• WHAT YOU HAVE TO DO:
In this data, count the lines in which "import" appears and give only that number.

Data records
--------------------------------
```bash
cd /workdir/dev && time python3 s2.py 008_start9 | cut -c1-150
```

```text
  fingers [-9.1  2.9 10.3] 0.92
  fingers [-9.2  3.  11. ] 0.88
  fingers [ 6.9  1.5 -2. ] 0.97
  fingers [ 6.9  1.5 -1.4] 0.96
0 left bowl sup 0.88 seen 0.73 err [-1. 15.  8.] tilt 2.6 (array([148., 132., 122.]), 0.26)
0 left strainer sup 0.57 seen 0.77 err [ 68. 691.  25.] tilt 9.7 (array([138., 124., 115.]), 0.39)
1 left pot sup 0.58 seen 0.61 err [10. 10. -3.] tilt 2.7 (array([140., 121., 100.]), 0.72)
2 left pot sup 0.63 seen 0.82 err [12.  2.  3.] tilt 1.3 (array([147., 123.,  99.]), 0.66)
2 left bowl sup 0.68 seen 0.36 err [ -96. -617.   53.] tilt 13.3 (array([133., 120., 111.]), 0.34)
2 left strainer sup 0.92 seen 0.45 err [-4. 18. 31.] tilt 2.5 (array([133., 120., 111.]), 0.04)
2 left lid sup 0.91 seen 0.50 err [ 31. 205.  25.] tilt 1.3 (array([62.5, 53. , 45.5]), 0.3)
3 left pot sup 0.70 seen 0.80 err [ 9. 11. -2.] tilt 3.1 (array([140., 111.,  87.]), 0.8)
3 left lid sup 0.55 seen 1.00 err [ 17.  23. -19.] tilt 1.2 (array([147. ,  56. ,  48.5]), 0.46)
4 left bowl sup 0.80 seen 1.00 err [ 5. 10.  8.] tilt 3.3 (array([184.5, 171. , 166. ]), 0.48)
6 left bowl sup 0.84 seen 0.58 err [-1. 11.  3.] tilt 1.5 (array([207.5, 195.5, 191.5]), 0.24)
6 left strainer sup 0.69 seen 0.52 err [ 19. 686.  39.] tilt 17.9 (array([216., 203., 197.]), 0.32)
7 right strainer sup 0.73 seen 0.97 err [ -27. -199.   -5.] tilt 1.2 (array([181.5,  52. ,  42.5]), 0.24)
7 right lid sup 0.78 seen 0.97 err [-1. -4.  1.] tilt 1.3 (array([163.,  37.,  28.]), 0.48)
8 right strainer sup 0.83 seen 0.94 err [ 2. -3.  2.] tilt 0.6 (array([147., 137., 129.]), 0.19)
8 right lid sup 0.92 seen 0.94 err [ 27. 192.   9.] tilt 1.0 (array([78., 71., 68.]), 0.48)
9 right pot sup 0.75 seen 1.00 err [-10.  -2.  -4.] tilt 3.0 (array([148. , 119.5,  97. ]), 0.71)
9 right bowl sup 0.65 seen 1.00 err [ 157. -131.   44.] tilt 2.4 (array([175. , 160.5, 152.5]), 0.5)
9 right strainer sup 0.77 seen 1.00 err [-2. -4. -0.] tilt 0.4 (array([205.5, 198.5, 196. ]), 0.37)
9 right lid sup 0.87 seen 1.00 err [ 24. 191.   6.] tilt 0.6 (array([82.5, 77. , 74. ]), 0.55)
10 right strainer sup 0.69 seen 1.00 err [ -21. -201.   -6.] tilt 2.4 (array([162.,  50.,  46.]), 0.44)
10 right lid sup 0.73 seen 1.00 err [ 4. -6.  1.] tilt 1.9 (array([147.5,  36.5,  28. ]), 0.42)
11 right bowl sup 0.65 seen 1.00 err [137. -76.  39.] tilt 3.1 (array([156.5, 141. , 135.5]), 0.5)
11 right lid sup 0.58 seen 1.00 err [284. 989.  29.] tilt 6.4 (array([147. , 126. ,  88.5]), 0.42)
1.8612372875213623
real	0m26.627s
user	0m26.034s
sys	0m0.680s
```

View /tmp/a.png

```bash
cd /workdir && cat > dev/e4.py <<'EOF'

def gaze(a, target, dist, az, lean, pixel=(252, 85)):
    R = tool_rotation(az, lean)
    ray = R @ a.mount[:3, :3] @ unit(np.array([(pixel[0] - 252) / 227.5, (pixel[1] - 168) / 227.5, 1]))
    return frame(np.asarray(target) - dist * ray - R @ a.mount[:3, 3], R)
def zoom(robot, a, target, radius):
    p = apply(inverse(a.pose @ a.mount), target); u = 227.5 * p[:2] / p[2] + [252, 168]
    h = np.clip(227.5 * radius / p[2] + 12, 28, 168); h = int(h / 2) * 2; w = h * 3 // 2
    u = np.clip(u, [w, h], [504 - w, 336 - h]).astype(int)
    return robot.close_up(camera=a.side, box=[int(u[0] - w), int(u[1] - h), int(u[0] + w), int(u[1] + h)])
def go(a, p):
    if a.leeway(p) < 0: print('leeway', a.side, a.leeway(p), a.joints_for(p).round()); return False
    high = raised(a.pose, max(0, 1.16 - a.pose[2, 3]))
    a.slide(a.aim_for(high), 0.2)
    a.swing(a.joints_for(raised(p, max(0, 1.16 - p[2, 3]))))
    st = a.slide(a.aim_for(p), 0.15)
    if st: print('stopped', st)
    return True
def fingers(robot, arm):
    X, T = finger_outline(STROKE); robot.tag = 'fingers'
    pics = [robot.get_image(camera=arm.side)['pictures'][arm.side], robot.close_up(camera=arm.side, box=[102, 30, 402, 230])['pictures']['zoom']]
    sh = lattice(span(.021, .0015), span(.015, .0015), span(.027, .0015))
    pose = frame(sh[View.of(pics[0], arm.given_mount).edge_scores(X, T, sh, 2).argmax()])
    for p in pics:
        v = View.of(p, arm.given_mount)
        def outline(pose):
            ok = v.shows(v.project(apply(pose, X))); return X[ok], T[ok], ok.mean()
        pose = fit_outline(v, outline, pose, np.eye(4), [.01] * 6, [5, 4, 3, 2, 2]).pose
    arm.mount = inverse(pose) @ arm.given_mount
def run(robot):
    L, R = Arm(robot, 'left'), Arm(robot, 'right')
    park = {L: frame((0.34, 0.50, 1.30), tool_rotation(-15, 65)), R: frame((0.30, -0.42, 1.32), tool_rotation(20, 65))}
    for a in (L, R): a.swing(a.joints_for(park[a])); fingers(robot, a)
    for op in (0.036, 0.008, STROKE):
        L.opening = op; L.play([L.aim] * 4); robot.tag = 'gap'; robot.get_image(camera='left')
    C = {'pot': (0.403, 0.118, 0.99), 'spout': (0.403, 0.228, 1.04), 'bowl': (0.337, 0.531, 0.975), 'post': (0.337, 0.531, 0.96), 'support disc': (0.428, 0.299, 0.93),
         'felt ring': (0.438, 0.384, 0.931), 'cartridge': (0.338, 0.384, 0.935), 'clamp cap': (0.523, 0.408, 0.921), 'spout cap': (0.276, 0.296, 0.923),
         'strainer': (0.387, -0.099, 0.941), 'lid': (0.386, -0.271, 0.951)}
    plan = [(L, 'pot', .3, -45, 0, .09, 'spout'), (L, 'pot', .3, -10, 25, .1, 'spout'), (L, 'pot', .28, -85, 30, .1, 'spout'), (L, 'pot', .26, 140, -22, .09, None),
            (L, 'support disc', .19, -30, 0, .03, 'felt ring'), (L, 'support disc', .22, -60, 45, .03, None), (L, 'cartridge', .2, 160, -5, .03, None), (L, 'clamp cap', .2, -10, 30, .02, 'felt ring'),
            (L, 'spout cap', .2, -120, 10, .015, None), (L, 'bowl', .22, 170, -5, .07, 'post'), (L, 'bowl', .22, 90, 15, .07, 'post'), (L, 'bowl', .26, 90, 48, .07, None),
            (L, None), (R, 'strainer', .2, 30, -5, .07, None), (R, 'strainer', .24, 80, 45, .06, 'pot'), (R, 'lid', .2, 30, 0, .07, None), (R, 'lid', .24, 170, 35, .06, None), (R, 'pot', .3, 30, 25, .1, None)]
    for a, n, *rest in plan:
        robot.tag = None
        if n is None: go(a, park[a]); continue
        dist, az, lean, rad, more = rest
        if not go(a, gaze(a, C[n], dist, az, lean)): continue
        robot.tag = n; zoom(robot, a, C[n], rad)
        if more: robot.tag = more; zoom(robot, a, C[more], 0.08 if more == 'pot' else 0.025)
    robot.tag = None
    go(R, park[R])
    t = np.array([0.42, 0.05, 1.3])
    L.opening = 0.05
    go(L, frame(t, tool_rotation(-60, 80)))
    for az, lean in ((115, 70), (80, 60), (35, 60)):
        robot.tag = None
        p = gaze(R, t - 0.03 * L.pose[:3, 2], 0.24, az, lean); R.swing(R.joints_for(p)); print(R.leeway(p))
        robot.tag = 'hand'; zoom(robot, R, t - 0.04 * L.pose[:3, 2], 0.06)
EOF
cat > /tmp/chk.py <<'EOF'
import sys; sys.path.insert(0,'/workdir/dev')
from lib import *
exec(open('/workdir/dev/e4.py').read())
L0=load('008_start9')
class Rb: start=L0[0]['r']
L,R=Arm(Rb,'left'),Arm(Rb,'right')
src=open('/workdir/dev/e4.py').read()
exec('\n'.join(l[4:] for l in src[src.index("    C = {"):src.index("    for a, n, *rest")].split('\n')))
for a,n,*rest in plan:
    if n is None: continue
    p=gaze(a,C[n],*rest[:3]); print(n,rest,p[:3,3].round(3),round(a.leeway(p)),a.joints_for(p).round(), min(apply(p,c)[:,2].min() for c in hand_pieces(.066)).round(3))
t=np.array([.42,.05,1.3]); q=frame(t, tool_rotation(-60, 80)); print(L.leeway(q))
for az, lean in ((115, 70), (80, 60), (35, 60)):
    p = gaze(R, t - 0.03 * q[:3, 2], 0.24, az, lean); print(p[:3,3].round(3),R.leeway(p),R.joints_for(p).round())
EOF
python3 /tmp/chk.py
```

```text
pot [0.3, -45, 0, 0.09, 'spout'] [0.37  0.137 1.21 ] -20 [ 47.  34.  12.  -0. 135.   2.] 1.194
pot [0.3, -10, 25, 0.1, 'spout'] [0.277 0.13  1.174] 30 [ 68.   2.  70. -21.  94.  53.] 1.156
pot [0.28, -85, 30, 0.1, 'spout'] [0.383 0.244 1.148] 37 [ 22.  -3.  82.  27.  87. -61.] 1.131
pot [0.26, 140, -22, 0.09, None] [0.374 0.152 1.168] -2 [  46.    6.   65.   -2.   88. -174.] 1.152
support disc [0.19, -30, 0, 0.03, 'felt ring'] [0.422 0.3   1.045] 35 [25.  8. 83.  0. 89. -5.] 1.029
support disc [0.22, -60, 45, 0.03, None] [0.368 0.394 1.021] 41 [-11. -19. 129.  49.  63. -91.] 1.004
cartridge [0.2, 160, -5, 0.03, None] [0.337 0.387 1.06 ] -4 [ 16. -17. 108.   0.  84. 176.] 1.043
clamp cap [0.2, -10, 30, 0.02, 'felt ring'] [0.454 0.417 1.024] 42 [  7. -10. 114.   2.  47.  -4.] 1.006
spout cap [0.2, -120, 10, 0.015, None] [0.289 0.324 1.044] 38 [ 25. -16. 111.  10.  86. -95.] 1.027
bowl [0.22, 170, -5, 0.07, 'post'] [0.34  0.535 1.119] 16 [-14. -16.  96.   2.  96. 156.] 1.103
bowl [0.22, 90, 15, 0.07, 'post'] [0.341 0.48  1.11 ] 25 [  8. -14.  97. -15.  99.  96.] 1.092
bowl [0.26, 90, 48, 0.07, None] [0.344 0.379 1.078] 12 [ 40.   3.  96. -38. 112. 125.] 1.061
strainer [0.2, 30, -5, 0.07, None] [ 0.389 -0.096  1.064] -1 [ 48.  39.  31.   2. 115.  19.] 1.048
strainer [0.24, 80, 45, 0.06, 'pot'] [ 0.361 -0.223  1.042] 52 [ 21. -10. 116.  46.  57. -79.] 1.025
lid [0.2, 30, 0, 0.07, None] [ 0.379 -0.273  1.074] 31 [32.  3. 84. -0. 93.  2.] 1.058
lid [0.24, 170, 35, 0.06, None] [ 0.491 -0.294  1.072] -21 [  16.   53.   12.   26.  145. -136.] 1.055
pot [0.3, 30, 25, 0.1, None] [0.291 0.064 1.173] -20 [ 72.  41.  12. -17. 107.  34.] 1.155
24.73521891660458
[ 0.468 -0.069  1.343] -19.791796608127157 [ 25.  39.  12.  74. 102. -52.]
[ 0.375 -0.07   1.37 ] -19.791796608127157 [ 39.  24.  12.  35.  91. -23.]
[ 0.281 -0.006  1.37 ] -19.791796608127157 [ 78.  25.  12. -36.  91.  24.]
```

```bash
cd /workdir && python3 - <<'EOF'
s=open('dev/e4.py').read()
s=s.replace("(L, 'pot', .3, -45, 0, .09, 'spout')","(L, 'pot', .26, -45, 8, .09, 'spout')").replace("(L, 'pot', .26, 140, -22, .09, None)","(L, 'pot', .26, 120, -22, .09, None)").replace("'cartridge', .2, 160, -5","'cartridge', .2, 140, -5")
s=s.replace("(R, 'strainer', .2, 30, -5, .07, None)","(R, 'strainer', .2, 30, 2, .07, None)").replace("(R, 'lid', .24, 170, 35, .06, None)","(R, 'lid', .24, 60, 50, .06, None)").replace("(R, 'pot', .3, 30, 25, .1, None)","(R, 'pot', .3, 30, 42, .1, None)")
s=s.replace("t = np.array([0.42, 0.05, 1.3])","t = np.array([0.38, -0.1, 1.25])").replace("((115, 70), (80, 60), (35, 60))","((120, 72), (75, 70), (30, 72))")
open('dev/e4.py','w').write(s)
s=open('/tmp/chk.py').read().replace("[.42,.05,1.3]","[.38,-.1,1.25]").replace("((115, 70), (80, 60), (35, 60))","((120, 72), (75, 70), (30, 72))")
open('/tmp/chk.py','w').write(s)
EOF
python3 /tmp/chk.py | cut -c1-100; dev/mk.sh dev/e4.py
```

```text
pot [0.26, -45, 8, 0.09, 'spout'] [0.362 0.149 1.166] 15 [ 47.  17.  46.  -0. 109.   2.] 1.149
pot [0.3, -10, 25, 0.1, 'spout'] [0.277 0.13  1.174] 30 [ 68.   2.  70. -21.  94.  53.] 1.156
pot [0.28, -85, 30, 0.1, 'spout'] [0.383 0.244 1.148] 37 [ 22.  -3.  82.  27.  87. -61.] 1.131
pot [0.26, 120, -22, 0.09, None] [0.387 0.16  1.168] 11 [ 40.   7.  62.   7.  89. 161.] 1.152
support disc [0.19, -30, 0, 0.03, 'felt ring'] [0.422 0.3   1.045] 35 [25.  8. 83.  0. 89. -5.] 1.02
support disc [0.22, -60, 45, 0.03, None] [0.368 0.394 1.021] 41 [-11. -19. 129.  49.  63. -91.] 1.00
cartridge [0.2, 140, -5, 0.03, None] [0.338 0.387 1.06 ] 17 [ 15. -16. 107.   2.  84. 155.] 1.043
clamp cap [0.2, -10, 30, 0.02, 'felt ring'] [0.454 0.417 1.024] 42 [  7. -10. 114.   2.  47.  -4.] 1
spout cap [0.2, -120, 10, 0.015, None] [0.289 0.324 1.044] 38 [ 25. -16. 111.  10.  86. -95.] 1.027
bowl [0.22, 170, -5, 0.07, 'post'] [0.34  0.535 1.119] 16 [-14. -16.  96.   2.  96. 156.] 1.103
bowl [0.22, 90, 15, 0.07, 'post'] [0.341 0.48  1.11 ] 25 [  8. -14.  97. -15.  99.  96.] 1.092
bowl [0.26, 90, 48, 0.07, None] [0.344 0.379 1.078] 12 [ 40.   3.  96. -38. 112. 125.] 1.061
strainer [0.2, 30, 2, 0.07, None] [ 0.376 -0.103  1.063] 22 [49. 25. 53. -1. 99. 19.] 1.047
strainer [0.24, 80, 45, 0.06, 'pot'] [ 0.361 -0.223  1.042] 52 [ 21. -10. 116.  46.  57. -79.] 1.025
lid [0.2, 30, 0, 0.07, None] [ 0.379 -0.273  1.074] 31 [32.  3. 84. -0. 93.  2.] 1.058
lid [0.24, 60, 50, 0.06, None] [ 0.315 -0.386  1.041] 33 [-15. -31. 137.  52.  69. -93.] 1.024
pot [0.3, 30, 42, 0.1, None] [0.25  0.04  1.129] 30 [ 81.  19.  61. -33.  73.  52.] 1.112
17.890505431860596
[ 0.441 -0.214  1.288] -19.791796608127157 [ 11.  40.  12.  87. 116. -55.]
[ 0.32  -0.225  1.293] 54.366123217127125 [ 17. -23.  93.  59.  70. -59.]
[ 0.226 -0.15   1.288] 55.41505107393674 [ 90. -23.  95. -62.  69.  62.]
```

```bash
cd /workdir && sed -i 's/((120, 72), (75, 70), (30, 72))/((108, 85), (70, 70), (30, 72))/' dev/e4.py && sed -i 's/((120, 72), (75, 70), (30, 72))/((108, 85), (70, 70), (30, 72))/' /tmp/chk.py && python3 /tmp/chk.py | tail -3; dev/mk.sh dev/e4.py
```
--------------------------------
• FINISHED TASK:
2